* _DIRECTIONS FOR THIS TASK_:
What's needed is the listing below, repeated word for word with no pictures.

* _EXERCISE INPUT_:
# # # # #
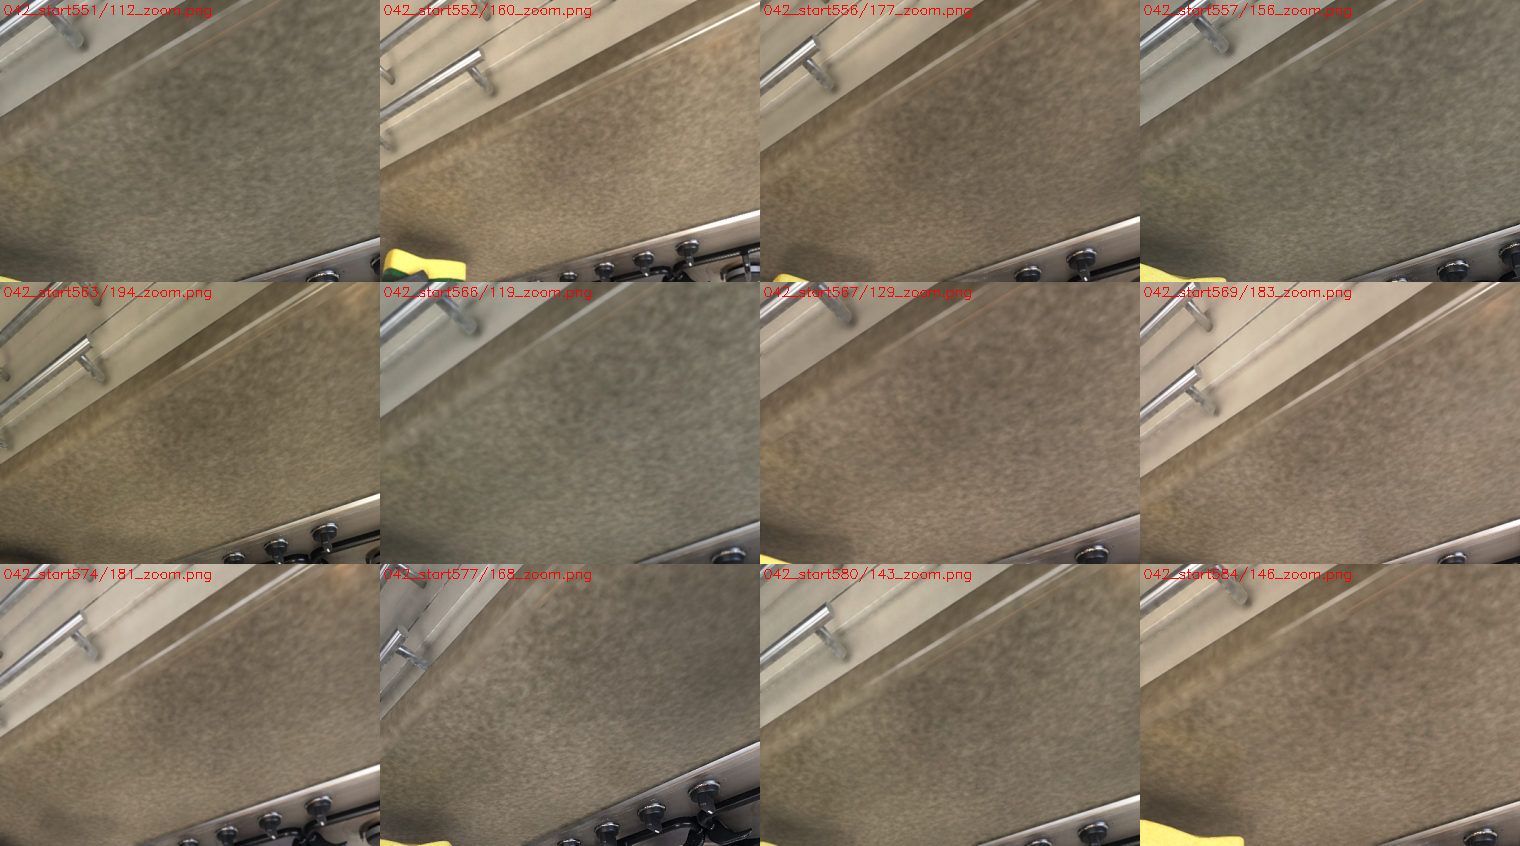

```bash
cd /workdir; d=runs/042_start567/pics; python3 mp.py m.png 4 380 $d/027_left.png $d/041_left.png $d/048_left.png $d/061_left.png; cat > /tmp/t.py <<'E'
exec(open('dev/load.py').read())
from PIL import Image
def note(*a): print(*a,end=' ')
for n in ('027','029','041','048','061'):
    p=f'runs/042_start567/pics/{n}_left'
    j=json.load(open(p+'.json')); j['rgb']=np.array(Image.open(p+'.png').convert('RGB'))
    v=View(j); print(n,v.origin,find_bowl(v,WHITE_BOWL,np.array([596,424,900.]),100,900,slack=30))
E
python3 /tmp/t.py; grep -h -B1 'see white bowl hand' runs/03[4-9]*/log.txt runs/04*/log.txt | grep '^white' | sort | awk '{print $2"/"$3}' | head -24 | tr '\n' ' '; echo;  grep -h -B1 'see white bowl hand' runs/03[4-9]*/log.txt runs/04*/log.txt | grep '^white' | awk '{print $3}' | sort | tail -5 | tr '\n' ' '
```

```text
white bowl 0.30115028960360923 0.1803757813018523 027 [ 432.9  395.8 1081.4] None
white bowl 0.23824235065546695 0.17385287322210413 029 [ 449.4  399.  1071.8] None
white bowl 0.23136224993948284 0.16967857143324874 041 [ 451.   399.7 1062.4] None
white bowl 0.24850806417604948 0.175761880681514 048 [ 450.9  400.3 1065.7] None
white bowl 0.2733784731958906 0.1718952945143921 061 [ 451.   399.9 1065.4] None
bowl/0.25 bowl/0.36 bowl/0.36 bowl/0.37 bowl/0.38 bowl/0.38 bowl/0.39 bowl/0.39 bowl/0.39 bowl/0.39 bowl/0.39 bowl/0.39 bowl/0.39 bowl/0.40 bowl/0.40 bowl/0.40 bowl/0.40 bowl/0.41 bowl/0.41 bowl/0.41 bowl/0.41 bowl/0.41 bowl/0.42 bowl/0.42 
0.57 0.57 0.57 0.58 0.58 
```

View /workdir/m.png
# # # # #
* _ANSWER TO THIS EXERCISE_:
```bash
cd /workdir; d=runs/042_start567/pics; python3 mp.py m.png 4 380 $d/027_left.png $d/041_left.png $d/048_left.png $d/061_left.png; cat > /tmp/t.py <<'E'
exec(open('dev/load.py').read())
from PIL import Image
def note(*a): print(*a,end=' ')
for n in ('027','029','041','048','061'):
    p=f'runs/042_start567/pics/{n}_left'
    j=json.load(open(p+'.json')); j['rgb']=np.array(Image.open(p+'.png').convert('RGB'))
    v=View(j); print(n,v.origin,find_bowl(v,WHITE_BOWL,np.array([596,424,900.]),100,900,slack=30))
E
python3 /tmp/t.py; grep -h -B1 'see white bowl hand' runs/03[4-9]*/log.txt runs/04*/log.txt | grep '^white' | sort | awk '{print $2"/"$3}' | head -24 | tr '\n' ' '; echo;  grep -h -B1 'see white bowl hand' runs/03[4-9]*/log.txt runs/04*/log.txt | grep '^white' | awk '{print $3}' | sort | tail -5 | tr '\n' ' '
```

```text
white bowl 0.30115028960360923 0.1803757813018523 027 [ 432.9  395.8 1081.4] None
white bowl 0.23824235065546695 0.17385287322210413 029 [ 449.4  399.  1071.8] None
white bowl 0.23136224993948284 0.16967857143324874 041 [ 451.   399.7 1062.4] None
white bowl 0.24850806417604948 0.175761880681514 048 [ 450.9  400.3 1065.7] None
white bowl 0.2733784731958906 0.1718952945143921 061 [ 451.   399.9 1065.4] None
bowl/0.25 bowl/0.36 bowl/0.36 bowl/0.37 bowl/0.38 bowl/0.38 bowl/0.39 bowl/0.39 bowl/0.39 bowl/0.39 bowl/0.39 bowl/0.39 bowl/0.39 bowl/0.40 bowl/0.40 bowl/0.40 bowl/0.40 bowl/0.41 bowl/0.41 bowl/0.41 bowl/0.41 bowl/0.41 bowl/0.42 bowl/0.42 
0.57 0.57 0.57 0.58 0.58 
```

View /workdir/m.png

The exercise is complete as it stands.